The negotiations were essentially at an impasse until November 1958 when a military coup replaced the elected government in Sudan. Egypt quickly recognized the new Sudanese military government, and the coup leaders promised to resolve the impasse in the negotiations with Egypt. The Sudanese negotiators then dropped Sudan's demand for a water allocation based on equitable use, and the negotiations on the 1959 Nile Waters Agreement were concluded on November 8, less than one year after the new military regime in Khartoum took power.

In three important respects, the negotiators settled on an unusual structure for the 1959 Nile Waters Agreement. First, Egypt and Sudan allocated 100% of the flow of the river between themselves, leaving nothing for the upstream riparians. Egyptian and Sudanese shares were thus contingent on no future upstream withdrawals.

Egypt and Sudan agreed to calculate their respective water allocations as increments to their shares in the 1929 Agreement, i.e., their historic rights in the 1929 Agreement were accepted as the baseline. Arguments about equitable use were only entertained with respect to the increments to baseline shares. These increments were calculations based on the assumption that the average annual flow of the Nile measured at Aswan was 84 bcm, the estimated mean of the observed 1901–1959 historical sequence. The parties assumed that 10 bcm would be lost to evaporation from the HADR, leaving 74 bcm to divide between them for the ‘full utilization’ of the river. They agreed on an Egyptian share of 55.5 bcm and a Sudanese share of 18.5 bcm, both measured at Aswan. Sudanese withdrawals upstream could be somewhat greater than 18.5 bcm because there would be evaporation and seepage losses between the points of Sudanese withdrawal and Aswan.

The Sudanese share of 18.5 bcm was a substantial increase in its allocation compared with its share of 4 bcm in the 1929 Nile Waters Agreement.
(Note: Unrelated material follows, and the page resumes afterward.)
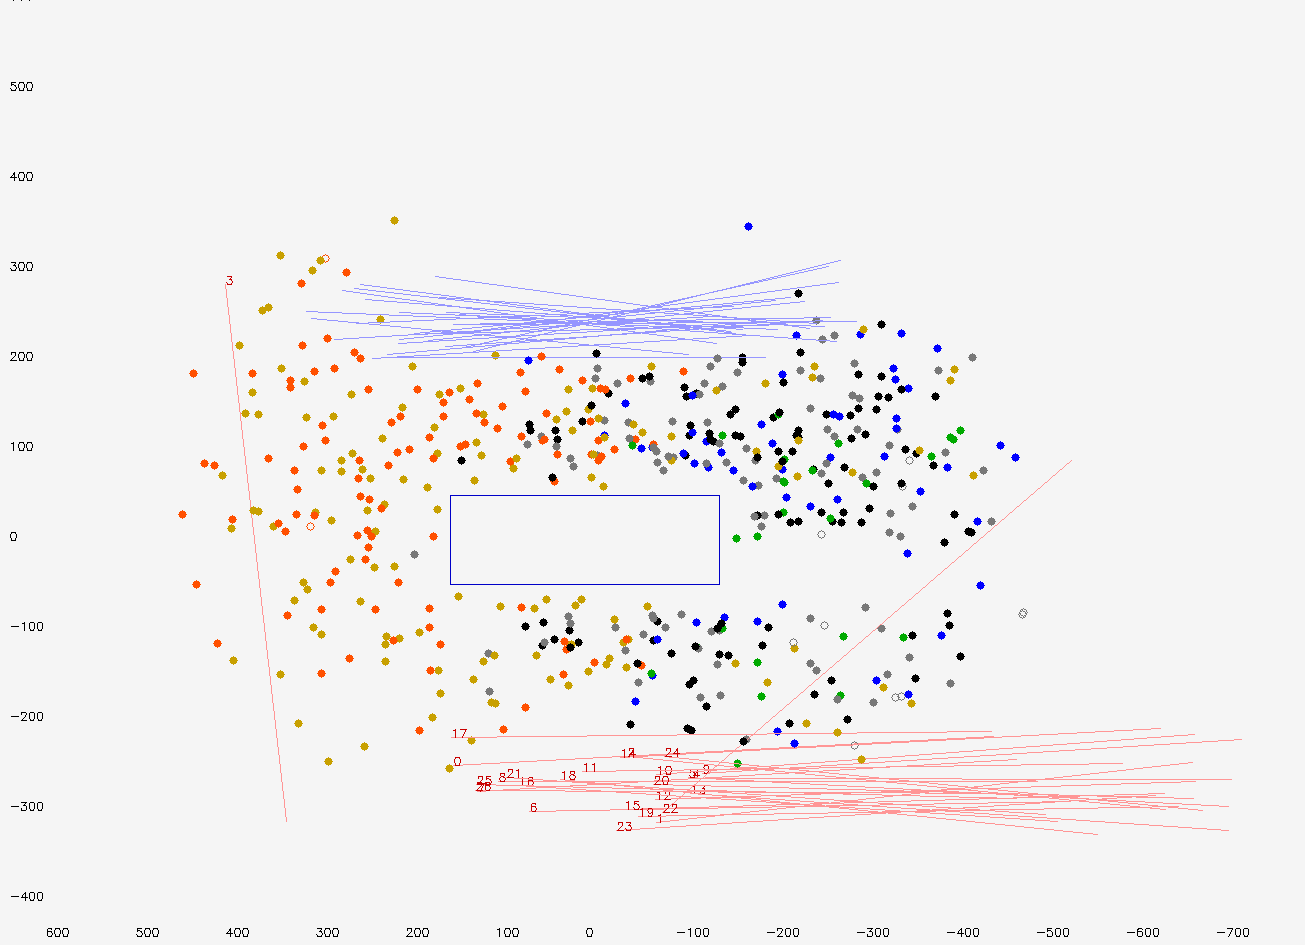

Moreover, the 1929 Agreement had reserved all of the summer flow for Egypt during the period of peak Egyptian agricultural water demand; Sudan was restricted to withdrawals during the winter months of high Nile flows. The 1959 Agreement removed this restriction on the timing of Sudanese withdrawals. With the construction of the HADR, Egypt could release water from storage to meet its peak summer demands.

The parties acknowledged that the 84 bcm estimate of the average annual flow of the Nile measured at Aswan could change. If the average yield of the river were to increase, the 1959 Agreement specified that the difference between the new higher estimate and 84 bcm would be shared equally between Egypt and Sudan. In fact, the mean of different historical sequences varies substantially. For example, the mean of the historical sequence from 1871 to 1999 was 91 bcm (Blackmore & Whittington, 2008).1 However, the respective shares of Egypt and Sudan have never been adjusted to account for a different estimate of the long-term mean flow. An upward revision of the estimate of the long-term mean and a subsequent adjustment of Egypt's and Sudan's respective share would benefit Sudan.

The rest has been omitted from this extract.